Perhaps that means joining with our Jewish siblings and restoring the practice of Sabbath and rest as a divine boundary that we will not cross so that we may thrive.

And it may also mean as a church exploring ways we can be neighborly to others, lifting burdens of debt and anxiety that are crushing people in our communities right now. I love how some churches and denominations have spent a small amount of money to purchase the medical debt of strangers and then cancel it. Are we called to that kind of Sabbath work?

But on a larger scale, as we discussed on Thursday night, the imperative in this vision of Sabbath is not just about individual action or our community. It is big picture. It envisions a world of course where everyone has an opportunity to work and to rest. It envisions a society ordered around neighborliness, not classifications of hourly wage, pay scales, bank accounts, and accumulated wealth. It envisions a society where all workers have rights and protections to rest, to honor themselves, and to care for their families.

What does Sabbath look like to neighbors in communities that we work with who might not have legal status and can be exploited by little Pharaoh’s who demand their profits rise at their workers expense?

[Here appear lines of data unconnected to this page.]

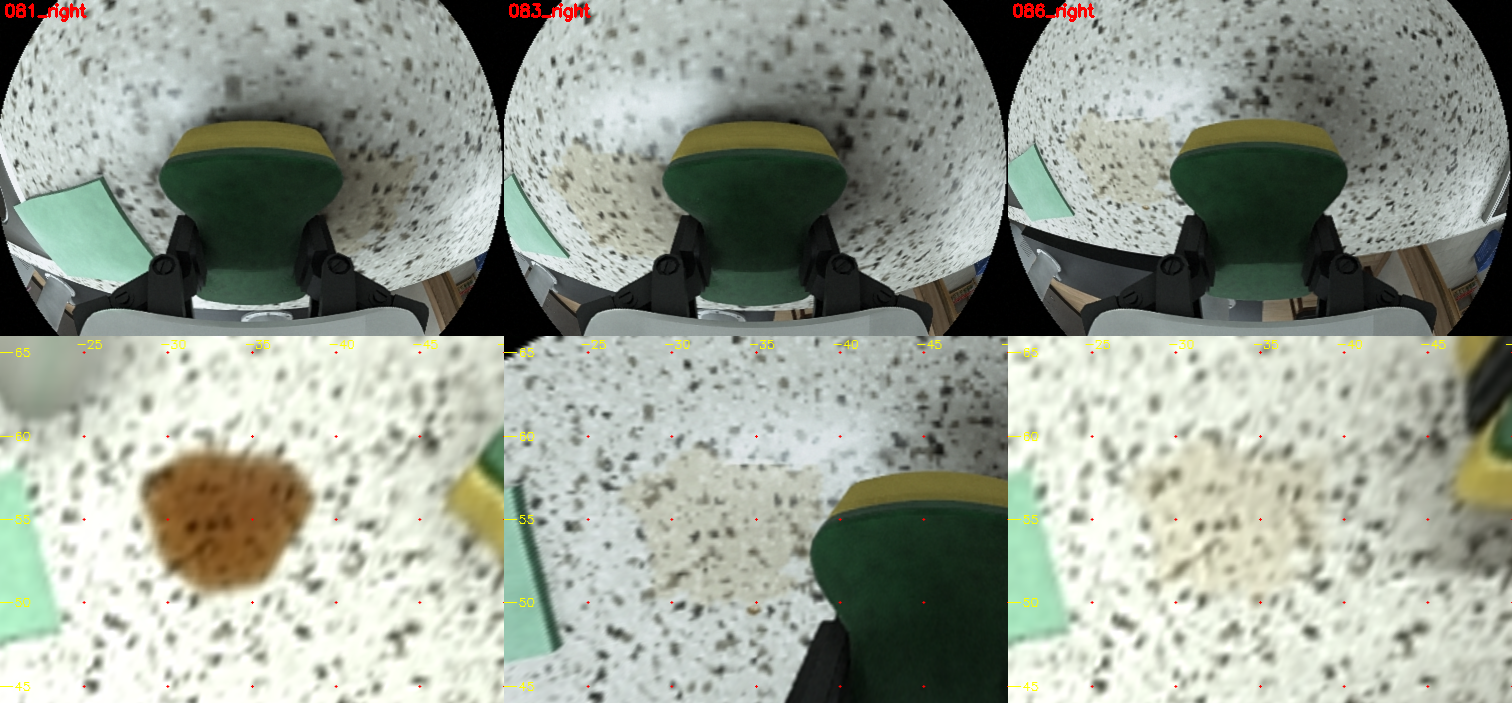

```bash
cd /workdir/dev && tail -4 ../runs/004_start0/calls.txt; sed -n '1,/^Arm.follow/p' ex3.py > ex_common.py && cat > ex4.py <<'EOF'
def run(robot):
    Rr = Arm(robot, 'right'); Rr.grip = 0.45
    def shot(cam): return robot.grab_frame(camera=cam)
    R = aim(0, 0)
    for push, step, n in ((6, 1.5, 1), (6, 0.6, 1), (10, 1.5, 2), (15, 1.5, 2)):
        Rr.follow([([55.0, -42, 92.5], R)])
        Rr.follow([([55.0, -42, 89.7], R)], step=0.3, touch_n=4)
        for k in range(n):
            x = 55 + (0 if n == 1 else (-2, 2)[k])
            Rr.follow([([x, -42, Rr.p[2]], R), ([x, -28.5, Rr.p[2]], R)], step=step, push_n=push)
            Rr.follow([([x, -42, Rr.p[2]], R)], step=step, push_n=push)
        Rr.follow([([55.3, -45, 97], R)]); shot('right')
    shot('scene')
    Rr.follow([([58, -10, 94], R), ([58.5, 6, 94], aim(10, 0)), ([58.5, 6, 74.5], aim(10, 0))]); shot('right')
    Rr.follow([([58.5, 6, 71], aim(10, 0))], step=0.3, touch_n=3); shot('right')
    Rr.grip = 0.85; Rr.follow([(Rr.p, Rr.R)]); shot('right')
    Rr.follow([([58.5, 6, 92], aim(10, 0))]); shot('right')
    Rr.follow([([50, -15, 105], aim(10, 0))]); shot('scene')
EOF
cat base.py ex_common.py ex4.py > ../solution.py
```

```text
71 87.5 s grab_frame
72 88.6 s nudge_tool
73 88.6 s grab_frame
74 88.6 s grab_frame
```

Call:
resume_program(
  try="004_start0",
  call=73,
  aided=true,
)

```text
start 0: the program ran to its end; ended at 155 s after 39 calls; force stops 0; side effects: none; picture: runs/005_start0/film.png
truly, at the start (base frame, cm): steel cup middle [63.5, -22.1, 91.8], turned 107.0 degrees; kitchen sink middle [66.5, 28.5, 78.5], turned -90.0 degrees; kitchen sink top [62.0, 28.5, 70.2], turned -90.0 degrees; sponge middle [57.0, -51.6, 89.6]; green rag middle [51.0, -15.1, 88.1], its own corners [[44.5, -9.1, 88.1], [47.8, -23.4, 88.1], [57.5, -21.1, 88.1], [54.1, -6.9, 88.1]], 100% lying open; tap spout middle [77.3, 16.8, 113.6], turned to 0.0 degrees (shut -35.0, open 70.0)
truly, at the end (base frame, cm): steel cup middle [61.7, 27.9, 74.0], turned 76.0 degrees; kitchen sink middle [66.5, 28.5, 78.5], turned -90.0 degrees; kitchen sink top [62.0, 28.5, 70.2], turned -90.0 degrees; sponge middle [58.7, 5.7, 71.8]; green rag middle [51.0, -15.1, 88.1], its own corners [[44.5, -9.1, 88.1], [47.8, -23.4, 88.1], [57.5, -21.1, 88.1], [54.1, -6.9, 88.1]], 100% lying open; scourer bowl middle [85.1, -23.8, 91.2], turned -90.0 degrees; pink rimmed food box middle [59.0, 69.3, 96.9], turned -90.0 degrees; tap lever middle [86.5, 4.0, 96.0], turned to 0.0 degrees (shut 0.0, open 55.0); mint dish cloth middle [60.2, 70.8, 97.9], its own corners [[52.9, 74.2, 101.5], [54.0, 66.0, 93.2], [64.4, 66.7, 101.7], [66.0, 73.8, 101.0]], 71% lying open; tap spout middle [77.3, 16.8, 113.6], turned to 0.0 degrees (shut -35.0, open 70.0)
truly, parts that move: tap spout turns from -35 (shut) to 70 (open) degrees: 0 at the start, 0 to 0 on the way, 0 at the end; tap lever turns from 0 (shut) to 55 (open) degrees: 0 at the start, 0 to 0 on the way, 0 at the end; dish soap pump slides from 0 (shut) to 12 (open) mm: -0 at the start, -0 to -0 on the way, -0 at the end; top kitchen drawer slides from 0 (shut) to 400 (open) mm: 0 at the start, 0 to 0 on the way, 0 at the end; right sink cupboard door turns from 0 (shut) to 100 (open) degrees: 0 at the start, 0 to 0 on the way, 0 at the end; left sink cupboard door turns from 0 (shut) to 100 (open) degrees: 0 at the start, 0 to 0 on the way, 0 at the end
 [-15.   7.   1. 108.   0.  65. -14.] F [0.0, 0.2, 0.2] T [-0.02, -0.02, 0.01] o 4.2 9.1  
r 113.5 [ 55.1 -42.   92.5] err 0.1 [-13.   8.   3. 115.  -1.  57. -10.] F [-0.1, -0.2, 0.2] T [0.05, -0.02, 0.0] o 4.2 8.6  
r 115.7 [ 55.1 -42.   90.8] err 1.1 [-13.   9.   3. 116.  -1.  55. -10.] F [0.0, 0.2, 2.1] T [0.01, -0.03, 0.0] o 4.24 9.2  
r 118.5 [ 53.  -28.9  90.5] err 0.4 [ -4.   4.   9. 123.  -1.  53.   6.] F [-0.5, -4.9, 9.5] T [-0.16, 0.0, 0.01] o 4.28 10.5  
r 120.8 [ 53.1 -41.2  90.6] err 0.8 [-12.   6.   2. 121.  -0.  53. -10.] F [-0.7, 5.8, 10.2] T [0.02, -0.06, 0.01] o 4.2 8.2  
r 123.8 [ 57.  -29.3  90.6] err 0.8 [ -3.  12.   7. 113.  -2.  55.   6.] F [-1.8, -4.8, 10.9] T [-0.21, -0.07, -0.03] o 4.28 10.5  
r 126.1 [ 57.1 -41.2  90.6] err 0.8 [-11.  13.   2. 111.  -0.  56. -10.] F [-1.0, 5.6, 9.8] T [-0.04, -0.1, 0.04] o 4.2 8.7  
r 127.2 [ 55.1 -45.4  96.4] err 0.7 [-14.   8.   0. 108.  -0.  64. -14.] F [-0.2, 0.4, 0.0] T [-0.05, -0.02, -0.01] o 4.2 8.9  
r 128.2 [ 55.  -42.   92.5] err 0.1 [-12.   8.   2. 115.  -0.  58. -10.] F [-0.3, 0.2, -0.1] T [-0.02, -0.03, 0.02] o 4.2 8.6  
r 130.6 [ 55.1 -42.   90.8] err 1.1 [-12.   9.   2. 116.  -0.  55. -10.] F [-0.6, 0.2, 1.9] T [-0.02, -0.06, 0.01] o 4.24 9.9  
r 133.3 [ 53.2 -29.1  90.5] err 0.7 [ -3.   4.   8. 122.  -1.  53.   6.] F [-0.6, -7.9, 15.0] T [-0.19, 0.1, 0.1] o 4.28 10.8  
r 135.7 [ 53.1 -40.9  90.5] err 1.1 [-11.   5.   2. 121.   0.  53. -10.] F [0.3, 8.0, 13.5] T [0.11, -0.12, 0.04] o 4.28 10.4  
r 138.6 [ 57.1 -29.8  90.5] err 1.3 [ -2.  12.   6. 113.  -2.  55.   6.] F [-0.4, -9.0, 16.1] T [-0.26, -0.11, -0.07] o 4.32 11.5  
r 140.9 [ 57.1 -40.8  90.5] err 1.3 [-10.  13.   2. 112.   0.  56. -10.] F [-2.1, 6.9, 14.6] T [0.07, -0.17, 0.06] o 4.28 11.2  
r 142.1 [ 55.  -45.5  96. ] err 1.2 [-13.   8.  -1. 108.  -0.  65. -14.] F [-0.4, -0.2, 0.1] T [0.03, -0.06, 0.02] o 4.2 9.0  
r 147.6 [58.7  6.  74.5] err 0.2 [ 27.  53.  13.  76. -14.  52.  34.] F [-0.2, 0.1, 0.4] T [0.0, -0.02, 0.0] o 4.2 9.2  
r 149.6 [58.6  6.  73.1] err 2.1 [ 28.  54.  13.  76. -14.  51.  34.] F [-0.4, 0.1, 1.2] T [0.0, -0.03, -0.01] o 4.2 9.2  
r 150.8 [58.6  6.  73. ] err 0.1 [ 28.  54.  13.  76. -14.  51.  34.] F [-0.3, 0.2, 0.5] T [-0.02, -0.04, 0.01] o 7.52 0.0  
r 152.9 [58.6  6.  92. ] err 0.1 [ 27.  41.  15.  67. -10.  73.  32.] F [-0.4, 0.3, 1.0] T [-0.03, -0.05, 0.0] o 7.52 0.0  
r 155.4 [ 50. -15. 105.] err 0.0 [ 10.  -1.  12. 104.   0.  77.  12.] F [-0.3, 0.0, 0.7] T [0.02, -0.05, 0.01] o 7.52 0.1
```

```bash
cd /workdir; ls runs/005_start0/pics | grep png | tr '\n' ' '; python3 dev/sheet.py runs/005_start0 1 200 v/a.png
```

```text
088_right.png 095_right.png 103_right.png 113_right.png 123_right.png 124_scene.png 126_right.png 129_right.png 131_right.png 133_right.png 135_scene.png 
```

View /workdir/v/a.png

What does Sabbath look like to those who cannot find regular and meaningful work at all because their communities don’t have investments?

What does Sabbath look like in a society where some people are afraid of being fired if they take off work or care for their newborn?

Brueggemann writes, “God is not a workaholic. God is not a Pharaoh. God’s rest bestows upon us a rest that counterattacks the predatory economy.” May we say no to anxiety and receive that precious gift. Thanks be to God.